Вокруг Света 1984 № 09 (2528) (Журнал «Вокруг Света») - страница 30

Нам всем, кто работал с делегациями, очень хотелось поговорить с ним, но как-то не решались. Странные мы тогда были — наивные и застенчивые, а в то же время боевые и максималисты.

У меня даже вышел скандал с одним из нашего руководства. С советской делегацией приехала Галина Уланова. Она входит в комнату, и вдруг все ей стали целовать руку. А для меня это был самый буржуазный пережиток. Смотрю и думаю, сейчас она оскорбится. Но нет — улыбается. Наверное, из вежливости, думаю, но им-то, им-то как не стыдно! Доходит очередь до меня,

Уланова протягивает руку, а я жму и говорю: «Здравствуйте, товарищ Уланова!» Она чуть бровь подняла, улыбнулась и потрепала меня по щеке.

Когда она ушла, на меня накинулся этот парень (он был лет на десять старше меня и казался мне уже немолодым): «Ты что себе позволяешь, ты как себя ведешь?» Мы тогда все на «ты» в комсомоле были, и тут я взорвался:

— А ты и все вы тут что себе позволяете! Целуете ручки, как буржуи, как графы какие-то!

— Да ты что, не понимаешь, она — великая артистка!

— Она прежде всего советский товарищ, и вы ее этим оскорбляете!

От такой моей прямолинейности он даже запнулся. Потом улыбнулся и сказал:

— Ох, зеленый ты еще, Янош. Учиться тебе надо.

Я ему очень доверял, поэтому тоже успокоился:

— Извини, ты прав, мне еще учиться надо всему. Но только ножкой шаркать и ручку целовать я не буду.

Как я уже сказал, мы даже с людьми, что в отцы годятся, все были на «ты». А вот Маресьеву я бы все-таки «тыкать» не посмел.

Ночевали мы в том же общежитии, в большой комнате. Лег я поздно и не успел заснуть, как меня кто-то толкает в плечо. Открываю глаза: Жомбор Янош.

— Слушай,— говорит,— такое дело: я завтра перевожу на переговорах, которые не отменить, а товарища Маресьева очень просят выступить на Уйпештской текстильной фабрике. Я думаю, лучше тебе с ним ехать.

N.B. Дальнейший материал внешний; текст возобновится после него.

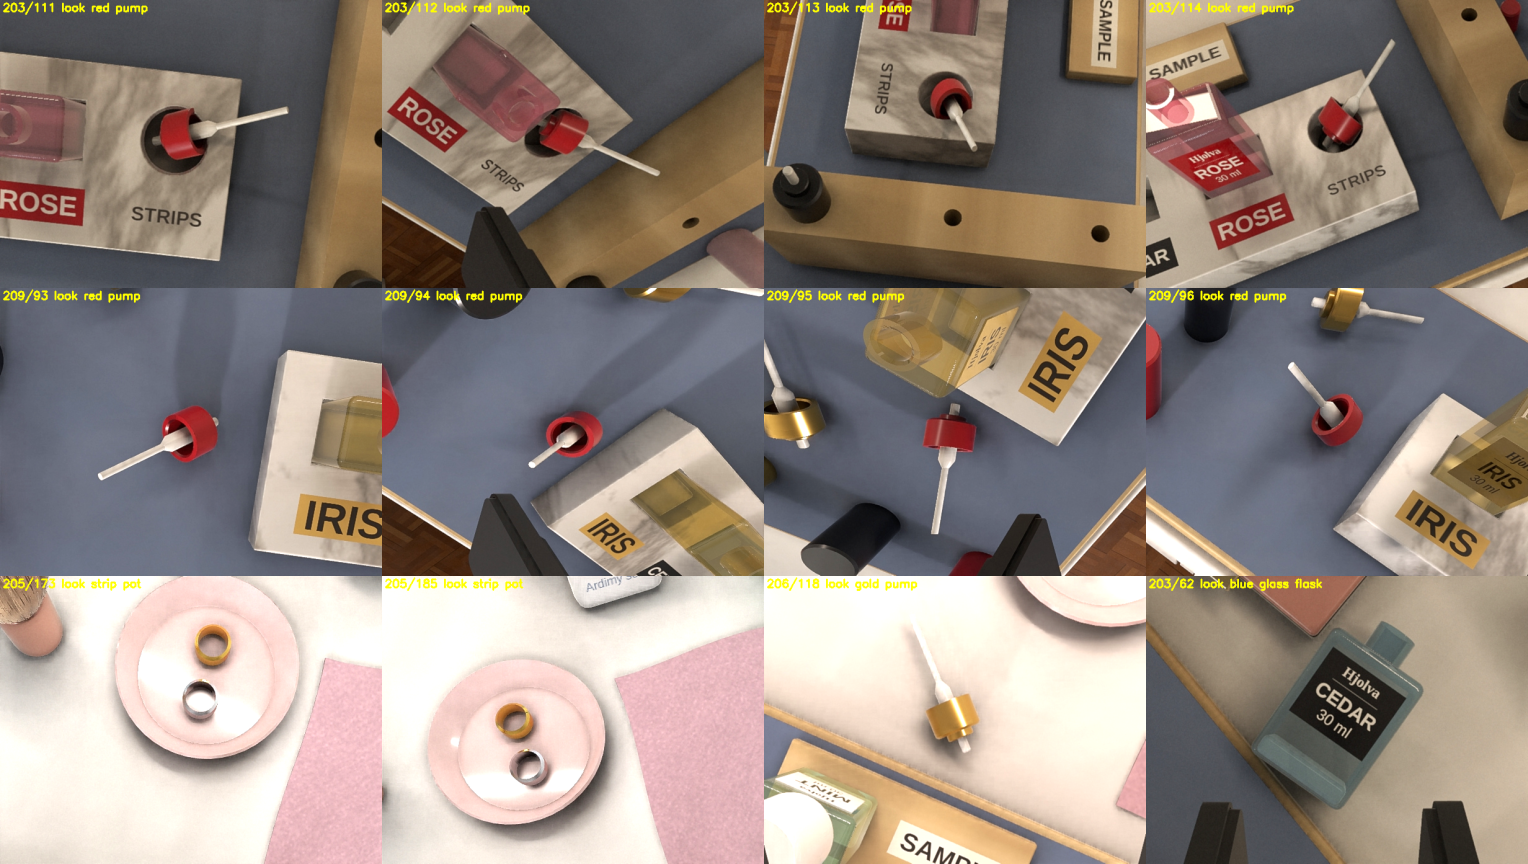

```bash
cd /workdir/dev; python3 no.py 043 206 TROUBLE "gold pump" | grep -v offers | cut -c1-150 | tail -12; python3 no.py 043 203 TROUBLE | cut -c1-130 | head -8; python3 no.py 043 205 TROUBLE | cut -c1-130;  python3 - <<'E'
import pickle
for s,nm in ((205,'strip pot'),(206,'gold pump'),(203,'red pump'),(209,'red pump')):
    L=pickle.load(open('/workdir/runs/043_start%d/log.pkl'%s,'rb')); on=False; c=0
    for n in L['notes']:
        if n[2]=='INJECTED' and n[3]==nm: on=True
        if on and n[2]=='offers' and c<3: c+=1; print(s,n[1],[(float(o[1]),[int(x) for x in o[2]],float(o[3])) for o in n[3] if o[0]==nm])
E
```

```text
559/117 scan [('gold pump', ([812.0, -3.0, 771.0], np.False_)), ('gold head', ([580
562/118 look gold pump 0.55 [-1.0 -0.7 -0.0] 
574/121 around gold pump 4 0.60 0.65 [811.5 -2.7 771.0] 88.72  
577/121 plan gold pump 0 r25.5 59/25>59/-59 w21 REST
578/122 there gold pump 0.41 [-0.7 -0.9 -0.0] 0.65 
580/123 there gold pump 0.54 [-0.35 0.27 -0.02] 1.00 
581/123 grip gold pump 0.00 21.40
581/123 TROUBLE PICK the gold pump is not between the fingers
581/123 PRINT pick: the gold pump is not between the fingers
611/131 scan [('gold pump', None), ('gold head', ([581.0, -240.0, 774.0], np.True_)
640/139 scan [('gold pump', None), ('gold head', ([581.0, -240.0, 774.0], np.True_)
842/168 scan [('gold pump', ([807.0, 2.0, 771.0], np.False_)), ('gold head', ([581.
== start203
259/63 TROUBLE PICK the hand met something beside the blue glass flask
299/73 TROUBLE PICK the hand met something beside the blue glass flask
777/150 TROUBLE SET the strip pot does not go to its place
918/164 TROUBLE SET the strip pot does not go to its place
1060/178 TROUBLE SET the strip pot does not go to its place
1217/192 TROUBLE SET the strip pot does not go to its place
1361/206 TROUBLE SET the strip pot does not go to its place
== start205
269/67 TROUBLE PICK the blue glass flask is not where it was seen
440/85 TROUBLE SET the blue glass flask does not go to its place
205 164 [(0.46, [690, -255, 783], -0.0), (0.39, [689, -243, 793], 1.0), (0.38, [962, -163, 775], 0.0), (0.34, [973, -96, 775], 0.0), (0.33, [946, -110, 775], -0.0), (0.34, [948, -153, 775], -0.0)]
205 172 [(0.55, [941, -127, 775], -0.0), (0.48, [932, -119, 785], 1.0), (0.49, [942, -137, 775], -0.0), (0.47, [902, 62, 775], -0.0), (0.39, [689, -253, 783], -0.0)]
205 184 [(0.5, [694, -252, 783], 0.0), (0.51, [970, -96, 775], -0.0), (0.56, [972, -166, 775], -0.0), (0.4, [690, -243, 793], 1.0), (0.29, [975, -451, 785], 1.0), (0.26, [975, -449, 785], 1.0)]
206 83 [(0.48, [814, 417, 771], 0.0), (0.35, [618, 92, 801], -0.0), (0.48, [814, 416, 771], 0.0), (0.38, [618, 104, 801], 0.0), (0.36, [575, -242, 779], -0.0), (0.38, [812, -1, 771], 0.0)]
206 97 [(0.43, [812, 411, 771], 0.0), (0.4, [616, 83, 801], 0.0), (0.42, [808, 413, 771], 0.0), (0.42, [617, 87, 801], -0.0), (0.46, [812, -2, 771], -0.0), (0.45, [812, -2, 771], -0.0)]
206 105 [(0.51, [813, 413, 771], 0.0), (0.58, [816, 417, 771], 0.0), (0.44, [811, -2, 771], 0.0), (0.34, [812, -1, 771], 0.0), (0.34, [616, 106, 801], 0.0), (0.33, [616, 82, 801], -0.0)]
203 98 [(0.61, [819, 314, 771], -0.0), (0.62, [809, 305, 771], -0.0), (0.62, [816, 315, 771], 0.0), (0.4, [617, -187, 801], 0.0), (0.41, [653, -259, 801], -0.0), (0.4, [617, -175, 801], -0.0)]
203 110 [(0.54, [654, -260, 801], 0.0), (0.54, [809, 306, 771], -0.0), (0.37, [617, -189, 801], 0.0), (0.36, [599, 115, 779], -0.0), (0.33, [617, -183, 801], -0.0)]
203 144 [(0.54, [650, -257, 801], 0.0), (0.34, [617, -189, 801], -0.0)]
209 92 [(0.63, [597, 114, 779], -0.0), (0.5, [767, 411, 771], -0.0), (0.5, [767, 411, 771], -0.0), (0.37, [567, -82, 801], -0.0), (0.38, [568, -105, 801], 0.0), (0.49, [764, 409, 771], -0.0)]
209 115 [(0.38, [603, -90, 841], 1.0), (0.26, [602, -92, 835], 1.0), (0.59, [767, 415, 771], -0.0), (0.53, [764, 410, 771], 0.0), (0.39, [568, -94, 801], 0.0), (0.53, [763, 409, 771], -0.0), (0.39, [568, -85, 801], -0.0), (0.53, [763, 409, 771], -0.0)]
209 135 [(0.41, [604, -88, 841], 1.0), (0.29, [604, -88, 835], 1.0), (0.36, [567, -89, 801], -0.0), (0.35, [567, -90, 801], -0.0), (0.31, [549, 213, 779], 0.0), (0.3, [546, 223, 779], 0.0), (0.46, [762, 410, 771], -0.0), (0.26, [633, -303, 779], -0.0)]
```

Ночь я не спал, боялся, что не справлюсь и завалю работу, а рано утром спустился к Маресьеву. Стучу.

— Заходите,— слышу.

Открываю дверь, он сидит на кровати. Смотрит на меня. Я начинаю объяснять, что и как:

— Товарищ Маресьев, того прошу, чтобы пишете — перевожу.

Такой был у меня русский язык.

Он на меня посмотрел внимательно, вздохнул и кивнул. Взял палку с серебряным набалдашником и, сильно прихрамывая, пошел к столу. И я вдруг соображаю, что на улице его никогда с палкой не видел...

Потом он мне дал два листка, написанные крупным почерком. Я сидел над ними полдня.

На текстильной фабрике был прием такой, знаешь, по-венгерски: столы в зале, все за них сели, подняли бокалы, только потом предоставили слово Маресьеву. Он говорил — как тогда говорили, я переводил. Собрались в основном женщины, только мастера — мужчины. Слушали все очень внимательно. Я текст почти наизусть помнил, переводил гладко. Потом пошли вопросы, и они меня по молодости раздражали. Перед ними герой, Настоящий Человек, а они: «Вы женаты?», «Какая у вас квартира?», «Как у вас женщины зарабатывают?» И все такое прочее. Я даже хотел сделать замечание, но смотрю, Маресьев на все охотно отвечает и говорит гораздо свободнее, чем по бумаге.